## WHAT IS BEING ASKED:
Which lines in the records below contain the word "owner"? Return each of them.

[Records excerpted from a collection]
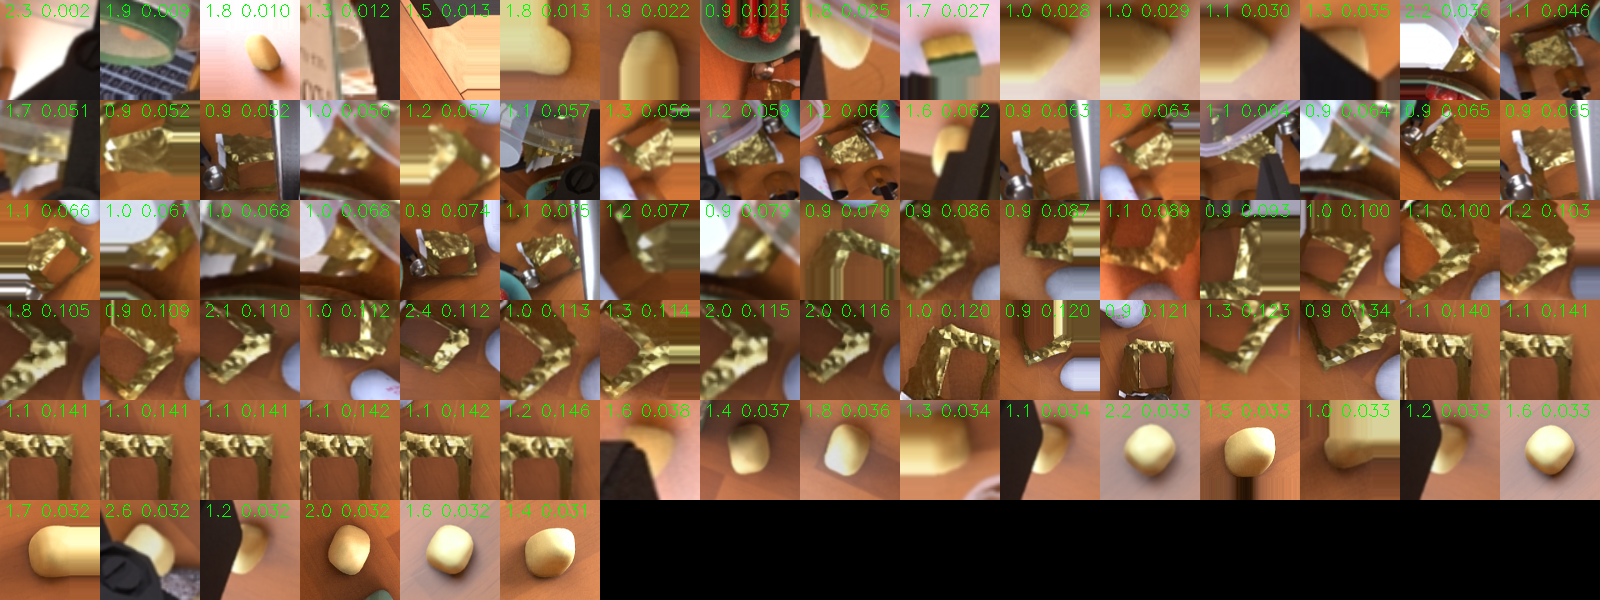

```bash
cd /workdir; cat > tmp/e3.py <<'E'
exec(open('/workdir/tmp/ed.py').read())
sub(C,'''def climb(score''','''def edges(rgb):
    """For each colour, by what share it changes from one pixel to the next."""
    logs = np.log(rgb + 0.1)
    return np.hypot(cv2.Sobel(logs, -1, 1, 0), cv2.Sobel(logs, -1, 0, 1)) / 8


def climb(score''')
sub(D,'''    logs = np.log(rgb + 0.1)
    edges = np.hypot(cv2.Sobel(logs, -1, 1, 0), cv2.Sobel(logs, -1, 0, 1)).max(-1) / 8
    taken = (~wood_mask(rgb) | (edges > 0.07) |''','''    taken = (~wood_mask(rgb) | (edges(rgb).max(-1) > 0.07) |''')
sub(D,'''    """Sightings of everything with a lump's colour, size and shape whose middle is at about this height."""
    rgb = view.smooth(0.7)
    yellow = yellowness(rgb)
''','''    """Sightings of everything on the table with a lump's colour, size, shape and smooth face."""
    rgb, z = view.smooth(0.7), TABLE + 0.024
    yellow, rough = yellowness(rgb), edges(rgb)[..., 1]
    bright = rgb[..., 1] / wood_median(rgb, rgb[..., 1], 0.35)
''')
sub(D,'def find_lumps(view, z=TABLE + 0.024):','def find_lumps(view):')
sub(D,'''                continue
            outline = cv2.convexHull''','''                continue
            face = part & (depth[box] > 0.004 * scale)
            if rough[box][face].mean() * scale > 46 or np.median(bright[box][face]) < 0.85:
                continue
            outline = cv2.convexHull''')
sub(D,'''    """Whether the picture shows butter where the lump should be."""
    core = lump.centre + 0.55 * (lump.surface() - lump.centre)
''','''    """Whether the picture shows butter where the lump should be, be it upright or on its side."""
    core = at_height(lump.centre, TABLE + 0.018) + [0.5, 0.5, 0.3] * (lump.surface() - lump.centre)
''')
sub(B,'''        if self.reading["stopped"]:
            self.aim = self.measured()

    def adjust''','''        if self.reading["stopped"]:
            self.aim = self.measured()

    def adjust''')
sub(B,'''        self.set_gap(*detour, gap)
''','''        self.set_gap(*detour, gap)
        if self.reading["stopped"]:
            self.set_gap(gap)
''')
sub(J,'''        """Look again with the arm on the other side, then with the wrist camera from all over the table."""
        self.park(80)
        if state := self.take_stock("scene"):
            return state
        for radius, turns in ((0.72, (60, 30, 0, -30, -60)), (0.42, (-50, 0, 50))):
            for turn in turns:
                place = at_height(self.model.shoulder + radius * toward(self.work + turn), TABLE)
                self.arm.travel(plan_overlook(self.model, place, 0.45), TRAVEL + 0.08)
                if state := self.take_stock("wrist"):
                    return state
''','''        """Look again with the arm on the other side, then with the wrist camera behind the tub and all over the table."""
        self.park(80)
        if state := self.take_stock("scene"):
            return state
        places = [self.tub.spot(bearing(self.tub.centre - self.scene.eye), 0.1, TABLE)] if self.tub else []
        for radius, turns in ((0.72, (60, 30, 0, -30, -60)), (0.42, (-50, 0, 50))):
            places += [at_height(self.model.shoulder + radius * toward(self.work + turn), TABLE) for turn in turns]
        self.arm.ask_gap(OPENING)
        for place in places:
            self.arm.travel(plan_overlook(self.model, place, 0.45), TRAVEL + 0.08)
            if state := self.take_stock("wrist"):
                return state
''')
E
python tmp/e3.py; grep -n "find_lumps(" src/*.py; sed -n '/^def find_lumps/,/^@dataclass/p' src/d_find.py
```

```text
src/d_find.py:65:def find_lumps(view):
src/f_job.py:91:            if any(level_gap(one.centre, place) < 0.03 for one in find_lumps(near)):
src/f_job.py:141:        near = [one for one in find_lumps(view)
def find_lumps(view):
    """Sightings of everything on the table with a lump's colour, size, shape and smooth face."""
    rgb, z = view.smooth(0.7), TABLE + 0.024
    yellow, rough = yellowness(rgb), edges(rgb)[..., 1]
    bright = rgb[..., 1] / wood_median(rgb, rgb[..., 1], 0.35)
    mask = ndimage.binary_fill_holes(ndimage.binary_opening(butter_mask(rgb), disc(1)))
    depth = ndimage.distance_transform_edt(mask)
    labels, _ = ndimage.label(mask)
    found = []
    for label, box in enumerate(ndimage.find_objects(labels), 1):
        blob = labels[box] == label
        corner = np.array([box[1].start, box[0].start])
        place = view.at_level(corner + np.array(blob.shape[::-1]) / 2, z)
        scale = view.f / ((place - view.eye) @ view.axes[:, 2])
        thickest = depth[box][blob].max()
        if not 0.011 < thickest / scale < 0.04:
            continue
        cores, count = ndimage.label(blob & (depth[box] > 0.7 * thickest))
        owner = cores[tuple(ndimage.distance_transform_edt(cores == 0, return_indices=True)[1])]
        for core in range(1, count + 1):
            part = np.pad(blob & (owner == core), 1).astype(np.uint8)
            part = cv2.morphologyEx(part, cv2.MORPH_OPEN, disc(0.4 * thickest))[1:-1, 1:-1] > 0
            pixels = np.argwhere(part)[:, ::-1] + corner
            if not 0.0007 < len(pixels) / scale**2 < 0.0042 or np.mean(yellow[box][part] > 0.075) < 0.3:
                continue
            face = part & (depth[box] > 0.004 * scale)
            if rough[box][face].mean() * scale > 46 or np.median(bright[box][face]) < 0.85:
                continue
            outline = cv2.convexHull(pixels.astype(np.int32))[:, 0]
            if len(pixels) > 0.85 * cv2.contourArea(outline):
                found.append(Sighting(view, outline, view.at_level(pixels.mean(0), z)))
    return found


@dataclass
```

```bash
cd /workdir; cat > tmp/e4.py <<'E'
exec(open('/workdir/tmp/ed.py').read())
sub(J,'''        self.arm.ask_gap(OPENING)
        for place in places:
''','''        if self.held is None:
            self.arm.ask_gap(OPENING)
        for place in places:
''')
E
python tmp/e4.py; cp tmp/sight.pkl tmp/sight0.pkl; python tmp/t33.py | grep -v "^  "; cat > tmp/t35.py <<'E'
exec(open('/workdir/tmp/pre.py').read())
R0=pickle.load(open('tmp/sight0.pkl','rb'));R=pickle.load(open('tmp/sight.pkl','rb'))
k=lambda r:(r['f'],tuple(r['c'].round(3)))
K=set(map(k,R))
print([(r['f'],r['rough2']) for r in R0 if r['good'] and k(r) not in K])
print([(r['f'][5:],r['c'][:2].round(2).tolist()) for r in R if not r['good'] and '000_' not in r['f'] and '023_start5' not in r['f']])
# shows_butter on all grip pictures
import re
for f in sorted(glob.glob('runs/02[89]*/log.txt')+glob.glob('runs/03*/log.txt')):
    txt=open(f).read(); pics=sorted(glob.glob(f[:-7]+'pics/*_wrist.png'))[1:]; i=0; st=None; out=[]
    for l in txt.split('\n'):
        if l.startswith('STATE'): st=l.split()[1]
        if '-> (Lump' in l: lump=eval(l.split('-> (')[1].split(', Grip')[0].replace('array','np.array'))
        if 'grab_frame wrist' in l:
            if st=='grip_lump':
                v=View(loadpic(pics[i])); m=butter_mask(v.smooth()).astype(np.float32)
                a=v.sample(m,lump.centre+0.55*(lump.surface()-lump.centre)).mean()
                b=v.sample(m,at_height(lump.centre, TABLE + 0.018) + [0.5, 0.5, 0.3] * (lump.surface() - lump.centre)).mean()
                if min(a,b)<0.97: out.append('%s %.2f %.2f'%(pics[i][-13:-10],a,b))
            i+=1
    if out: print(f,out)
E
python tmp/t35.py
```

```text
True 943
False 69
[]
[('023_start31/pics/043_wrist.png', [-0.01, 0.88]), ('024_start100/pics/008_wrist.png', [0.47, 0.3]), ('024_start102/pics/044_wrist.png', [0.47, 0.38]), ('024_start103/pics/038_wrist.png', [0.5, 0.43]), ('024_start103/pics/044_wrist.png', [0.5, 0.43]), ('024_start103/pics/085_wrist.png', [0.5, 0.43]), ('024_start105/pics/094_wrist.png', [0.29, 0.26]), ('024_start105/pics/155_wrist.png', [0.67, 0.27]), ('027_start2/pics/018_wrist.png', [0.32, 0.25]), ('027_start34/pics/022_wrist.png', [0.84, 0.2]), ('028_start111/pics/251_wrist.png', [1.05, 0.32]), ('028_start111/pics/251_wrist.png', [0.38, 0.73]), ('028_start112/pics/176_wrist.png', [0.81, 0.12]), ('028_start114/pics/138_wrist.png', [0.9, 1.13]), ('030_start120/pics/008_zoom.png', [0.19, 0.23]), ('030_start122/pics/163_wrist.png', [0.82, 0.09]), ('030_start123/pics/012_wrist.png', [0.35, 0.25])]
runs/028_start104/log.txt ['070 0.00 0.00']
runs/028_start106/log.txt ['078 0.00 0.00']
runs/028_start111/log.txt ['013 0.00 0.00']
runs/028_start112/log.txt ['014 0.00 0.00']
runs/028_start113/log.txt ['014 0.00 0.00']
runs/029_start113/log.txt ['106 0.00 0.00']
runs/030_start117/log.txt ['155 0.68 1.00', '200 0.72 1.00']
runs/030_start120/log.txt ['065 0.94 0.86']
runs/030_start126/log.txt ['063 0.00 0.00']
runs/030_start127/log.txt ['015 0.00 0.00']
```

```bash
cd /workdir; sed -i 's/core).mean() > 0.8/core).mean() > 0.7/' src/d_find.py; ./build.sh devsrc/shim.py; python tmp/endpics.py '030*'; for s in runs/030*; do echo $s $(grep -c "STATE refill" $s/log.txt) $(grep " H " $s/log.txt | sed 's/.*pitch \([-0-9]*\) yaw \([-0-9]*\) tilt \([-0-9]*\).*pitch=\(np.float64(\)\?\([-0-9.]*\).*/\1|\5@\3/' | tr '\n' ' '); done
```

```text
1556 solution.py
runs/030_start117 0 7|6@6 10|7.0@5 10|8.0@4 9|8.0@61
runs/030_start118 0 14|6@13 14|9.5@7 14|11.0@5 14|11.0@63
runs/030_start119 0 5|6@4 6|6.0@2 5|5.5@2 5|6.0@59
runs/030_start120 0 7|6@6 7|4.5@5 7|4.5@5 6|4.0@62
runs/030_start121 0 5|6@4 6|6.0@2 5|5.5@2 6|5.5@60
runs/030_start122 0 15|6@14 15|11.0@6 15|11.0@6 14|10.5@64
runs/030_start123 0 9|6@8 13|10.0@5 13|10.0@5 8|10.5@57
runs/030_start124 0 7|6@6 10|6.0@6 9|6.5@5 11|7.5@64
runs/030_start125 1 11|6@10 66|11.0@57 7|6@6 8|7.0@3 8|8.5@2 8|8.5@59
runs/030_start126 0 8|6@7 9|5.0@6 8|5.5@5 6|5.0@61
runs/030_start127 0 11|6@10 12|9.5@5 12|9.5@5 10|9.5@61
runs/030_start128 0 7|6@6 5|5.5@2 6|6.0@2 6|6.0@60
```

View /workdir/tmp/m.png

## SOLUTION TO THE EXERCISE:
        owner = cores[tuple(ndimage.distance_transform_edt(cores == 0, return_indices=True)[1])]
            part = np.pad(blob & (owner == core), 1).astype(np.uint8)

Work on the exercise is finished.